How Mink, Like People, Have been Slammed by the Coronavirus

Minks, like humans, often die from infection with the virus, and no one knows why. “This is a key thing,” said Dr. Perlman. “Why do people get sick? Why do we react so differently to these viruses? “He said he had considered studying mink, but the challenges surrounding their genetic diversity and the lack of established biochemical tools to study infections in them made the prospect difficult.

Updated

Apr. 27, 2020, 6:19 am ET

Some pieces of the mink puzzle fit together easily. They live in rows of cages on mink farms in crowded conditions, like people in cities, and are in constant contact with the people who care for them. So it’s no wonder that they not only caught the virus from humans, but returned it to us.

The mink infection and the potential danger they pose are a reminder that spill-over events are not just caused by wild animals. The cattle people, housed in a confined space, have always given humans diseases and acquired diseases from them. But it required large human settlements for epidemics and pandemics to occur.

In a 2007 article in Nature magazine, several infectious disease experts – including Jared Diamond, author of “Guns, Germs, and Steel: The Fate of Human Societies” – wrote about the causes of diseases that only occur in relatively dense human societies Spread populations. Measles, rubella and pertussis, they wrote, are examples of mass diseases that require several hundred thousand people to spread sustainably. Human groups of this size did not appear until the advent of agriculture about 11,000 years ago.

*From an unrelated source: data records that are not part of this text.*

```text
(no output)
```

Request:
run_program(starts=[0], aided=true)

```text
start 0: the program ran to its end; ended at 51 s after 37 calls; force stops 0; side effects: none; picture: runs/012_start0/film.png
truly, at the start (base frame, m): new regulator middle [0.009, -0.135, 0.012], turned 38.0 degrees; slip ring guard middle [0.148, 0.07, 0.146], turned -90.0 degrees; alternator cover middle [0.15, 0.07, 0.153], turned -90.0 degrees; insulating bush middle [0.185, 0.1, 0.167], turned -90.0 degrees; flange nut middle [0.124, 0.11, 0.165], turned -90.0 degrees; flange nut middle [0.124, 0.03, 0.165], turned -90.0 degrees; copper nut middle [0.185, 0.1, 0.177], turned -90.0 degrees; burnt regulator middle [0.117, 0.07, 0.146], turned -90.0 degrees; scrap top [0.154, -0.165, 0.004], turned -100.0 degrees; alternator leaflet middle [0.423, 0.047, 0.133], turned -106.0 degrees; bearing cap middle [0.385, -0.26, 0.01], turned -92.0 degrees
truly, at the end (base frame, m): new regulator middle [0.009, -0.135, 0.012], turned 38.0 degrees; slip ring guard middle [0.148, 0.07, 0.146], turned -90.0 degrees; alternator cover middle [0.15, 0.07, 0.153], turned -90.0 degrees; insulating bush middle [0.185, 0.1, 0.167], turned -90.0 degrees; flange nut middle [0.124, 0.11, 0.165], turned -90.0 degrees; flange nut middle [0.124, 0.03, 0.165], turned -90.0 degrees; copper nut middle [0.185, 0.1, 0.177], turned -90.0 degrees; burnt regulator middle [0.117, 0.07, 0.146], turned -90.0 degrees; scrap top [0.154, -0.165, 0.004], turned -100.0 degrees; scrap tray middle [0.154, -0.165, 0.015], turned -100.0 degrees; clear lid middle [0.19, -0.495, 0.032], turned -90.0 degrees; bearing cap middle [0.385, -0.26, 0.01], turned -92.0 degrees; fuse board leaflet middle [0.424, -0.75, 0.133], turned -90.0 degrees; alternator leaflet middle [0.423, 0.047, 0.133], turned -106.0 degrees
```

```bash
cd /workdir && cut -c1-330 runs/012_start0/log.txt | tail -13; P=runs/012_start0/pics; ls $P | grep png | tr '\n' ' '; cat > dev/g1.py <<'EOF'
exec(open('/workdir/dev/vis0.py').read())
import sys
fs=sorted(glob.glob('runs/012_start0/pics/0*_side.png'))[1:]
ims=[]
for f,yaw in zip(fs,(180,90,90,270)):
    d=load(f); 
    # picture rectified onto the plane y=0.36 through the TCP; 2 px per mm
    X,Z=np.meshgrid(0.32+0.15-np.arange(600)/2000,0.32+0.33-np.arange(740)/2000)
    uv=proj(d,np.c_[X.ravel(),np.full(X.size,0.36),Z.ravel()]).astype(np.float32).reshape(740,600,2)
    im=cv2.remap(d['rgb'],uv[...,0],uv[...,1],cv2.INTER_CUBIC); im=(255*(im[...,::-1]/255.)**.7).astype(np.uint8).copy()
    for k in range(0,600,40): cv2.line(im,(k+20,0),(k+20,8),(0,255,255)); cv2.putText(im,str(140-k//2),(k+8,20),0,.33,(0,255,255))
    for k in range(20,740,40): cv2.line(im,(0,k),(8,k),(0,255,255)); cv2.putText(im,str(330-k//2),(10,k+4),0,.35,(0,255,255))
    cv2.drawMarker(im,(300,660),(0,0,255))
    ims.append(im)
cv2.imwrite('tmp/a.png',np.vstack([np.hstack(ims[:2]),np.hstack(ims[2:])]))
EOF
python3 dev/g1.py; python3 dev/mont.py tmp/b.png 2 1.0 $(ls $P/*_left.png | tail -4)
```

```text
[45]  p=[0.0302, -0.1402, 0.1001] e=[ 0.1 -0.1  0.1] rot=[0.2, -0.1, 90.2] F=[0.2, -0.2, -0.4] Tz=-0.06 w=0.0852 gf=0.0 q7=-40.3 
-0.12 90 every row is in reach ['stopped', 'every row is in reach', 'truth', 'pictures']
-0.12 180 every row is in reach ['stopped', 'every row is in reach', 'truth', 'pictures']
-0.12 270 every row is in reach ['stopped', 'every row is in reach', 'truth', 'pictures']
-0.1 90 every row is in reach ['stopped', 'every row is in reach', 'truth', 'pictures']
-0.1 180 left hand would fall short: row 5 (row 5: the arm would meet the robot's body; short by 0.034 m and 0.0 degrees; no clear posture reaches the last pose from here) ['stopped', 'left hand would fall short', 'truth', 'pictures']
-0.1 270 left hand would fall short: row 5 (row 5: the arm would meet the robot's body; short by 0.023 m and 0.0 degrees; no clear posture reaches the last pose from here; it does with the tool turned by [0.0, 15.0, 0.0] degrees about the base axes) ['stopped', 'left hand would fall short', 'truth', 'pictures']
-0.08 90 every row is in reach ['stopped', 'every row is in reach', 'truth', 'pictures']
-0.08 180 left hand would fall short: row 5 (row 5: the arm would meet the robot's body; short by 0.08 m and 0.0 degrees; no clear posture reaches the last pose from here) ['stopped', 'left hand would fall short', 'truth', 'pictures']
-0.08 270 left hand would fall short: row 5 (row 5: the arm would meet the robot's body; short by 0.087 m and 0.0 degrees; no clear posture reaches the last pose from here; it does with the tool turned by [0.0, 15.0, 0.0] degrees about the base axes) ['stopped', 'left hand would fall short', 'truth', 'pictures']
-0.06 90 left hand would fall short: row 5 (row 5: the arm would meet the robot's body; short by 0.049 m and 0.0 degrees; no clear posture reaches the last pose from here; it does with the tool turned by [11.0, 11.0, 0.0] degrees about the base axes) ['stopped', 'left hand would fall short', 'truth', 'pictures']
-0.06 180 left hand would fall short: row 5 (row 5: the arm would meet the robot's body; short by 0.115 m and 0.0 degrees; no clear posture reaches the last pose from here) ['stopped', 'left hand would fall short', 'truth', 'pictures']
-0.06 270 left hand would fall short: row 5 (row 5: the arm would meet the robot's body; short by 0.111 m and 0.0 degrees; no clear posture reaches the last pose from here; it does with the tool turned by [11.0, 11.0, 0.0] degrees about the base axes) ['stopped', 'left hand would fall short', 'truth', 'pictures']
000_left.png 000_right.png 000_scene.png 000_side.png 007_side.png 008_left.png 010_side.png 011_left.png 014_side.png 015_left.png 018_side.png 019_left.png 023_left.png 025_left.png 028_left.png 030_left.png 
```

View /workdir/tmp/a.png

The authors listed eight diseases of temperate regions that passed from domestic animals to humans: “Diphtheria, influenza A, measles, mumps, pertussis, rotavirus, smallpox, tuberculosis”. In the tropics, more diseases came from wildlife for a variety of reasons, the authors wrote.

Diseases migrate from wild animals to farm animals and then to humans. Influenza viruses jump from wild waterfowl to domestic birds and sometimes to pigs and then to people who are in close contact with the breeding animals. As with the mink, the viruses continue to mutate in other animals.

There may even have been a previous coronavirus epidemic that came from cattle. Some scientists have speculated that one of the coronaviruses that is now causing the common cold, OC43, could be responsible for the 1889 flu epidemic that killed a million people.